She walked to the window and put her head out. Her lips tightened grimly.

"No, nobody could be out there," she said, breathing hard, "but you might get nervous just thinking there might be. We'll go to a room upstairs."

And go we did, in spite of all I could plead about feeling well enough now to go alone and all the rest of it. How was I to get out of a second or third-story window?

I began to think about the Correction again as I followed her upstairs, and after she'd left me I just sat waiting for the doctor to come and send me there. I didn't much care, till I remembered the Bishop. I could almost see his face as it would look when he'd be called to testify against me, and I'd be standing in that railed-in prisoner's pen, in the middle of the court-room, where Dan Christensen stood when they tried him.

No, I couldn't bear that; not without a fight, anyway. It was for the Bishop I'd got into this part of the scrape. I'd get out of it so's he shouldn't know how bad a thing a girl can be.

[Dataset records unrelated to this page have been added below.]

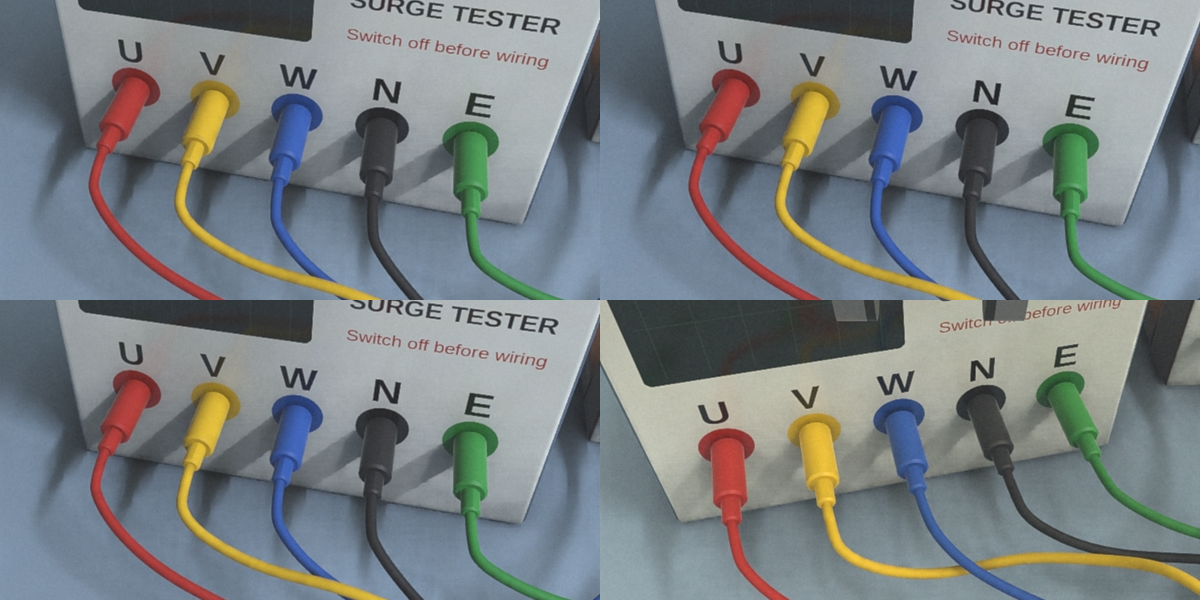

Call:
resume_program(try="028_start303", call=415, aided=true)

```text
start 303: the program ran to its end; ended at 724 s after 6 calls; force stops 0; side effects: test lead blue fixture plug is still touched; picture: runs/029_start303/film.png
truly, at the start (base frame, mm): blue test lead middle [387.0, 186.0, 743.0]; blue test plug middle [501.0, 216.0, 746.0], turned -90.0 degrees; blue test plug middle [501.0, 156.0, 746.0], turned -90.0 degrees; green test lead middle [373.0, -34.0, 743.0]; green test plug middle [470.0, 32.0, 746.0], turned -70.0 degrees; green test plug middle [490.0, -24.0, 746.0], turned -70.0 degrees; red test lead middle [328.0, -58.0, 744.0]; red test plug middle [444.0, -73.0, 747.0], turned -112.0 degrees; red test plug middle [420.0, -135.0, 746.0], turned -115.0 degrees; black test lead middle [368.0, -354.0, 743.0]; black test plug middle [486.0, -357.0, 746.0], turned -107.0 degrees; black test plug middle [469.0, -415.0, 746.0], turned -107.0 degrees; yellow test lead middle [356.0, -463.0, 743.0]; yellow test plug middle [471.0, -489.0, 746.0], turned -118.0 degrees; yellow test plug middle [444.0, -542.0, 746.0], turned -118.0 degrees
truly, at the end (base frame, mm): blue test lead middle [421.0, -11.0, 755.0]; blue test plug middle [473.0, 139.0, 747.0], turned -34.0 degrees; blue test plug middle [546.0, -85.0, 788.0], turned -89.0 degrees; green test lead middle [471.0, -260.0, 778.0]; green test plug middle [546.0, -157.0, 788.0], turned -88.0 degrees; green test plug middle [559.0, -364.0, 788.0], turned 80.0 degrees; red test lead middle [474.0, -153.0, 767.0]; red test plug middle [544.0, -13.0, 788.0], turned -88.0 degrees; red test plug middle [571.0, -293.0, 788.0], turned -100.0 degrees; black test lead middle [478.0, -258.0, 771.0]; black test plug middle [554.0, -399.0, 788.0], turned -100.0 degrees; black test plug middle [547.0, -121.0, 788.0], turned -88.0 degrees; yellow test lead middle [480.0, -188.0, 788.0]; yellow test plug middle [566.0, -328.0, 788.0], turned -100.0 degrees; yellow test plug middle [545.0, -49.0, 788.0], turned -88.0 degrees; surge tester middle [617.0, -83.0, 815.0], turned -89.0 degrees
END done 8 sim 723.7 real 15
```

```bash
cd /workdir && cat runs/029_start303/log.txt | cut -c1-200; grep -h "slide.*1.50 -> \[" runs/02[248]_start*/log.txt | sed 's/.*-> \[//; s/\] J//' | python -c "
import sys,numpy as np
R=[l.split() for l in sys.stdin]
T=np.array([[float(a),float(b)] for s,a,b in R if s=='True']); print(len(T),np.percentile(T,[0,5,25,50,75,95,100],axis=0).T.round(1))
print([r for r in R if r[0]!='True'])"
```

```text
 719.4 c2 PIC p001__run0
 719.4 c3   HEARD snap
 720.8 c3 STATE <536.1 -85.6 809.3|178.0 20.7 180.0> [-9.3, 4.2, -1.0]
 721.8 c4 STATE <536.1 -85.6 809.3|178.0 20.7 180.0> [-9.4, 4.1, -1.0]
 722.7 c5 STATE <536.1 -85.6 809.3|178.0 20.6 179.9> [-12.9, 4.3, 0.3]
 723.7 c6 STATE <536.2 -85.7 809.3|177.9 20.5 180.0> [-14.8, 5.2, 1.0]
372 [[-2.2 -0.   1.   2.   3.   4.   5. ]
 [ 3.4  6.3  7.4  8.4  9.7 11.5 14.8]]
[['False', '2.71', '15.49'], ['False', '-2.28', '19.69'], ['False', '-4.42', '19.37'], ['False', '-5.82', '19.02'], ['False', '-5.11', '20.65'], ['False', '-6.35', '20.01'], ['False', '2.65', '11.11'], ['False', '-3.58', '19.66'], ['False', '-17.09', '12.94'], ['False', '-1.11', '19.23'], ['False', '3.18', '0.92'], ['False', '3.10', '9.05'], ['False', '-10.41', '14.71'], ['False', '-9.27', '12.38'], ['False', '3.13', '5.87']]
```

While I lay thinking it over, the same maid that had brought me the tea came in. She was an ugly, thin little thing. If she's a sample of the maids in that house, the lot of them would take the kink out of your pretty hair, Thomas J. Dorgan, Esquire, late of the House of Refuge and soon of Moyamensing. Don't throw things. People in my set, mine and the Dowager's, don't.

She had been sent to help me undress, she said, and make me comfortable. The doctor lived just around the corner and would be in in a minute.

Phew! She wasn't very promising, but she was my only chance. I took her.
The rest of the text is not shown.